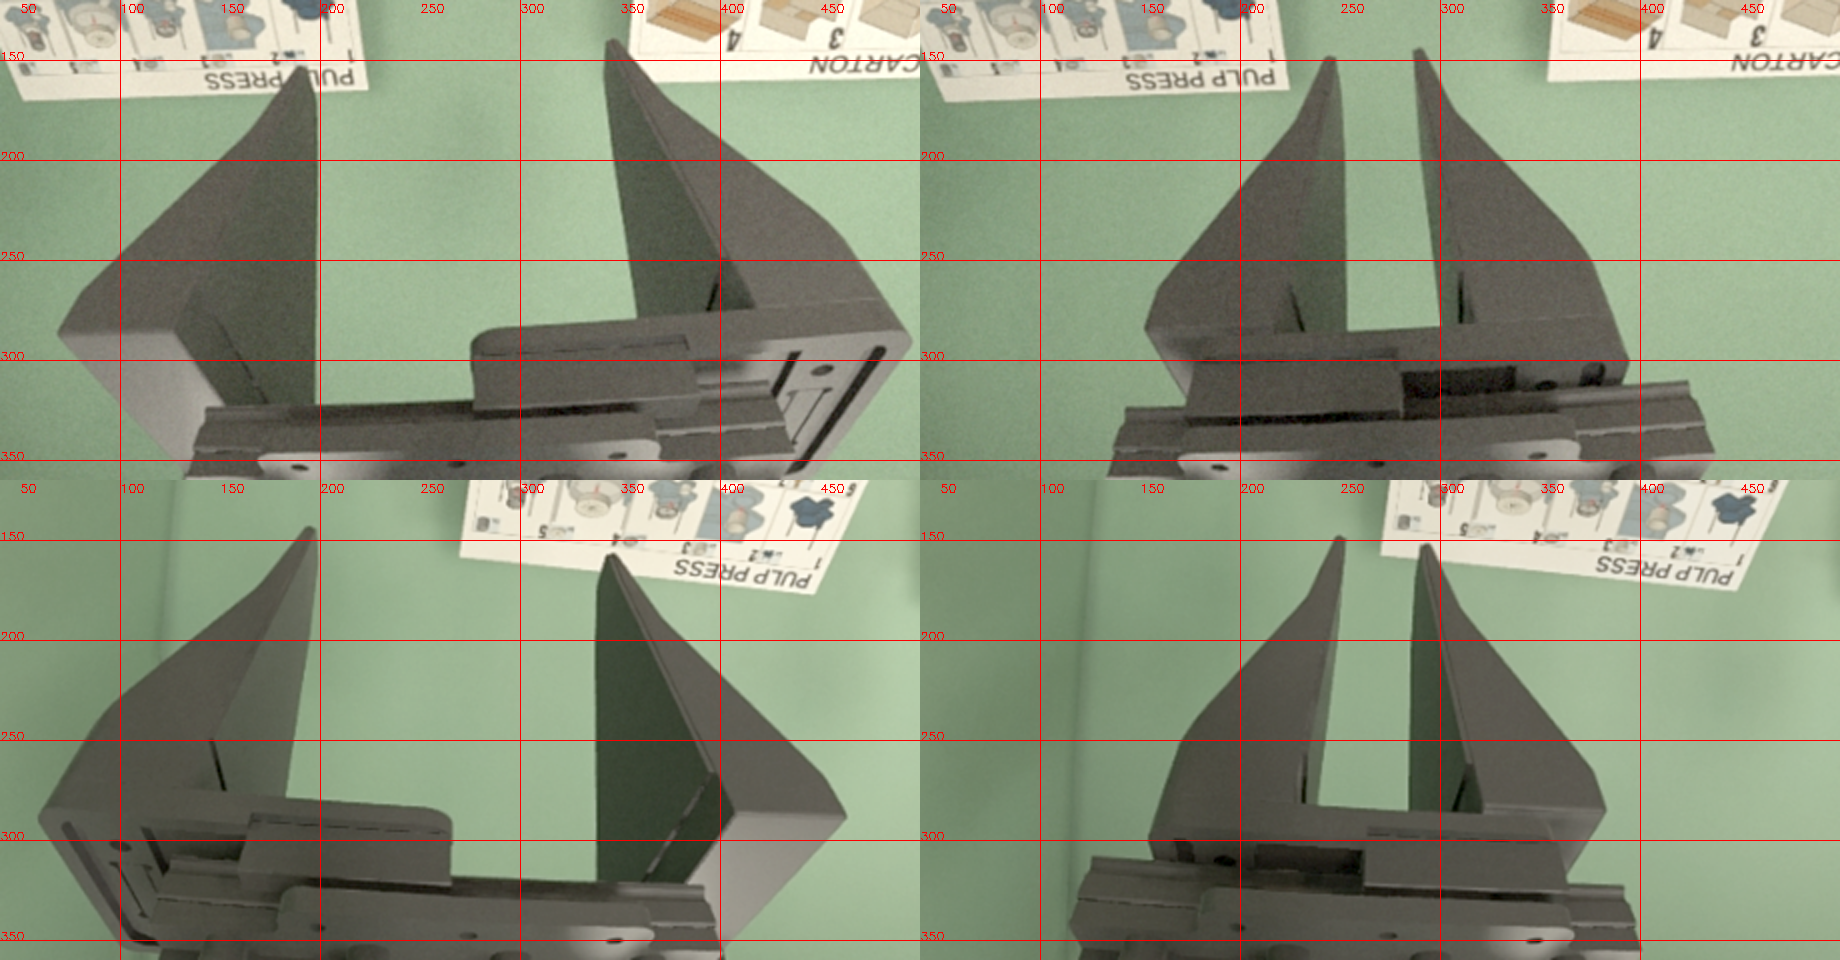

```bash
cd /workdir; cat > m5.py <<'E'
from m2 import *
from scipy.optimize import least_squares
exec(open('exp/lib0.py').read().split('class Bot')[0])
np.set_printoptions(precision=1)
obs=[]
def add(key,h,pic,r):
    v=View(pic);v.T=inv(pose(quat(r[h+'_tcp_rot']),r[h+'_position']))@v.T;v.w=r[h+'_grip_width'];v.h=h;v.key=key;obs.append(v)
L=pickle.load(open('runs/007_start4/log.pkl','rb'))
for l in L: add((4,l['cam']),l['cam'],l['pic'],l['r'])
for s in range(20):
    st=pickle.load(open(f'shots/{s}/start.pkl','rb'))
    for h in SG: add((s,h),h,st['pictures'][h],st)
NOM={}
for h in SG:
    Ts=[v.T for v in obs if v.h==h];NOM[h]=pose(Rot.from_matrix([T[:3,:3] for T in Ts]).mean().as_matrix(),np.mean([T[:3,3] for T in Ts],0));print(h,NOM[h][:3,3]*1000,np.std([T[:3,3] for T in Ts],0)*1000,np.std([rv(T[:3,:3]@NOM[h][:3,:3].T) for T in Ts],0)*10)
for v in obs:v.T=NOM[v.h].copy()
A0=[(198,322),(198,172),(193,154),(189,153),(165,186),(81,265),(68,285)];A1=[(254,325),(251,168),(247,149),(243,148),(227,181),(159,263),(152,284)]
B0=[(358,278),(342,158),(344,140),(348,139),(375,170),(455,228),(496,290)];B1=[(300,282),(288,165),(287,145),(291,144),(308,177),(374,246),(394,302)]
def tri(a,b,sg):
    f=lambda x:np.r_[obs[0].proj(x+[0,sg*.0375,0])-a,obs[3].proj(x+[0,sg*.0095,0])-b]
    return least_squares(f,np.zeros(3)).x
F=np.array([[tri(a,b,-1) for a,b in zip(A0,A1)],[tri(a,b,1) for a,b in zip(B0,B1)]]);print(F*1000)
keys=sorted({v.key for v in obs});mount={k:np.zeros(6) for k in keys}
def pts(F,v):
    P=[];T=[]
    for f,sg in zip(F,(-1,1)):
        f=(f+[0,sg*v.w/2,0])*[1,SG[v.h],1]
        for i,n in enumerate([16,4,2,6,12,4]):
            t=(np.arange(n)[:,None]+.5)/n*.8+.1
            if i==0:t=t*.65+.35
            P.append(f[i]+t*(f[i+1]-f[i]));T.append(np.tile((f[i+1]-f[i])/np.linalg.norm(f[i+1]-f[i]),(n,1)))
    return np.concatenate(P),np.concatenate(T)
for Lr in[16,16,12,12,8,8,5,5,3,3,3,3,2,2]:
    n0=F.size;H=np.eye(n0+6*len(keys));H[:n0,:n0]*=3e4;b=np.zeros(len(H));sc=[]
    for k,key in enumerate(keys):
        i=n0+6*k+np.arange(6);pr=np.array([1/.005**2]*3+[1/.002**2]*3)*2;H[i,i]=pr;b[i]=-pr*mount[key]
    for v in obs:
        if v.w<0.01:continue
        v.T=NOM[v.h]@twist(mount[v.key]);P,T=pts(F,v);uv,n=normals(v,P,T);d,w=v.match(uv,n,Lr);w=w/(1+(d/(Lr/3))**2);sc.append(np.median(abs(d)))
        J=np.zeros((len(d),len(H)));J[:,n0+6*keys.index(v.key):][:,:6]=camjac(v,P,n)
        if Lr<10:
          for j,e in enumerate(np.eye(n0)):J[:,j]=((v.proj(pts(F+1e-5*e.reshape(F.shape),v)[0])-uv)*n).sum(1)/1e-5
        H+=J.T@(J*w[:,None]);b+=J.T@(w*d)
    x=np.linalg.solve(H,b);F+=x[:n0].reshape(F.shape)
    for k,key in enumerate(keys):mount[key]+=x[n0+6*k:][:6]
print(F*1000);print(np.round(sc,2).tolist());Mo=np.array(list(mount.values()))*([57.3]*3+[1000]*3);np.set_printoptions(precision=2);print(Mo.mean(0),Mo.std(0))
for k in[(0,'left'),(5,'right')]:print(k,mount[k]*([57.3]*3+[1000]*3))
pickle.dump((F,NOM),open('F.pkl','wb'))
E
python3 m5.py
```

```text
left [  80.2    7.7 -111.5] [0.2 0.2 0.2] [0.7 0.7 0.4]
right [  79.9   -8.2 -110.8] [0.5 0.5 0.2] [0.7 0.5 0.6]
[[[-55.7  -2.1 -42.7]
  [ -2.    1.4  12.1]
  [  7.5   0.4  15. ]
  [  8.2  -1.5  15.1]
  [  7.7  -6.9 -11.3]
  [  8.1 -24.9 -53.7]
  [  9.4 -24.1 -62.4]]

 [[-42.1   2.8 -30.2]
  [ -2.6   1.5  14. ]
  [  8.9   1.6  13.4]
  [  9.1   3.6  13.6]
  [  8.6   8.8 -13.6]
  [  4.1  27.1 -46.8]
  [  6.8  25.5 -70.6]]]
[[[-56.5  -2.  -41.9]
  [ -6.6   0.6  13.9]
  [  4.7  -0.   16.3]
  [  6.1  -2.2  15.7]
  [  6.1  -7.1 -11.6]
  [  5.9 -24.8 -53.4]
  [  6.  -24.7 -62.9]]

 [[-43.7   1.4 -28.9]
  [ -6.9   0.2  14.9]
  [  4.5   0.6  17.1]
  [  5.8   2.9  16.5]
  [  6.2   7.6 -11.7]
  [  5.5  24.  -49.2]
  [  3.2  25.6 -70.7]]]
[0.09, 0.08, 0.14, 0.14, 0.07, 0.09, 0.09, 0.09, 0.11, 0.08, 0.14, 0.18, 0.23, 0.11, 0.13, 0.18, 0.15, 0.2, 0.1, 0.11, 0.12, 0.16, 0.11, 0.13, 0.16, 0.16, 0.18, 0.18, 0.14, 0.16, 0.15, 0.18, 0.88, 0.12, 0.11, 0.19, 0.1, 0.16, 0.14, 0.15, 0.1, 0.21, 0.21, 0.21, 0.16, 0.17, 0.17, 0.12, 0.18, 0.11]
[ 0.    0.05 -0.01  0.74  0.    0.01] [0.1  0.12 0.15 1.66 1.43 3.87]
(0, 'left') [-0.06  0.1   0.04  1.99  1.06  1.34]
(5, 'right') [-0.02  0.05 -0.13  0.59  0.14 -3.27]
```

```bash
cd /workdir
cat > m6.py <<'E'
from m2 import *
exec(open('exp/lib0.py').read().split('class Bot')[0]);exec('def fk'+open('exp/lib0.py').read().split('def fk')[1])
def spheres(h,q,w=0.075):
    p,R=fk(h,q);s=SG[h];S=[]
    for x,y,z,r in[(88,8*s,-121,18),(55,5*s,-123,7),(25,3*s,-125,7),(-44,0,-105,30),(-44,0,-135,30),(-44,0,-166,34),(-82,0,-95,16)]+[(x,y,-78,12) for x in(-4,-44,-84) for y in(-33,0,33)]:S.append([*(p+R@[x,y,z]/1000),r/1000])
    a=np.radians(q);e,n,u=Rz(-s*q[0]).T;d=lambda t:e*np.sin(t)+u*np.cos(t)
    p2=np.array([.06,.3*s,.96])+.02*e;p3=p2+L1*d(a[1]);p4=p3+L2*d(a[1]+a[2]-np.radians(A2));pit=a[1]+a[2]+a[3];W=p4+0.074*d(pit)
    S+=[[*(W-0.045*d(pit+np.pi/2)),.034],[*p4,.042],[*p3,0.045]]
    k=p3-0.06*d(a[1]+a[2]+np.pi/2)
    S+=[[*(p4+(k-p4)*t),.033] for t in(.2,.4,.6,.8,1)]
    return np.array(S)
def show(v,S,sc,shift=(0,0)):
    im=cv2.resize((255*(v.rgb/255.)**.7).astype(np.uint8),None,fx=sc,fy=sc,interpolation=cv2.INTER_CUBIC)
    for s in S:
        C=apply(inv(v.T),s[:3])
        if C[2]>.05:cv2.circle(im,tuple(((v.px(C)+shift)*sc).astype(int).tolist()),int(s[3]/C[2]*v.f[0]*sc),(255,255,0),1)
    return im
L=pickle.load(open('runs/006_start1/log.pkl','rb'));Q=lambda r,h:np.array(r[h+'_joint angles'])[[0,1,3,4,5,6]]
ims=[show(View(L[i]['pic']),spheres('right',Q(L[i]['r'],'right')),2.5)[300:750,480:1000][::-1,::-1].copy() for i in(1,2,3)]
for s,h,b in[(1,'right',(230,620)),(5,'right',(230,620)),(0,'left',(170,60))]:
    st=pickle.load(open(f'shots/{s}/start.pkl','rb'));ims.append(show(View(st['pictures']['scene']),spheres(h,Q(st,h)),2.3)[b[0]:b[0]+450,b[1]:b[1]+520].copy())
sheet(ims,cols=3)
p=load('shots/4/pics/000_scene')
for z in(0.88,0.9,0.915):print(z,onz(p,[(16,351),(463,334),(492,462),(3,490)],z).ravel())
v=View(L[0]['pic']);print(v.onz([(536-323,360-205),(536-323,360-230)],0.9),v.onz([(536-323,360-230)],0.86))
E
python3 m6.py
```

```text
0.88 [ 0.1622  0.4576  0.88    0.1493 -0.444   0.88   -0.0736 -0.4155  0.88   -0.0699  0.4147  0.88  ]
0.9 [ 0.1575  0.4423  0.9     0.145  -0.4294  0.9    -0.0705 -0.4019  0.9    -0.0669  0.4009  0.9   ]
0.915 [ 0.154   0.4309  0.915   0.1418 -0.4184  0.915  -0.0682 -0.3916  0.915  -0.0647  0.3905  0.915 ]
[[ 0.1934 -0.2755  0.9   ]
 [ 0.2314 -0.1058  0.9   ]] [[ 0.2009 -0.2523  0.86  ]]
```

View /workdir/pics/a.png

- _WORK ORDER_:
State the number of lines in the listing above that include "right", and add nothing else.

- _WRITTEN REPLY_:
5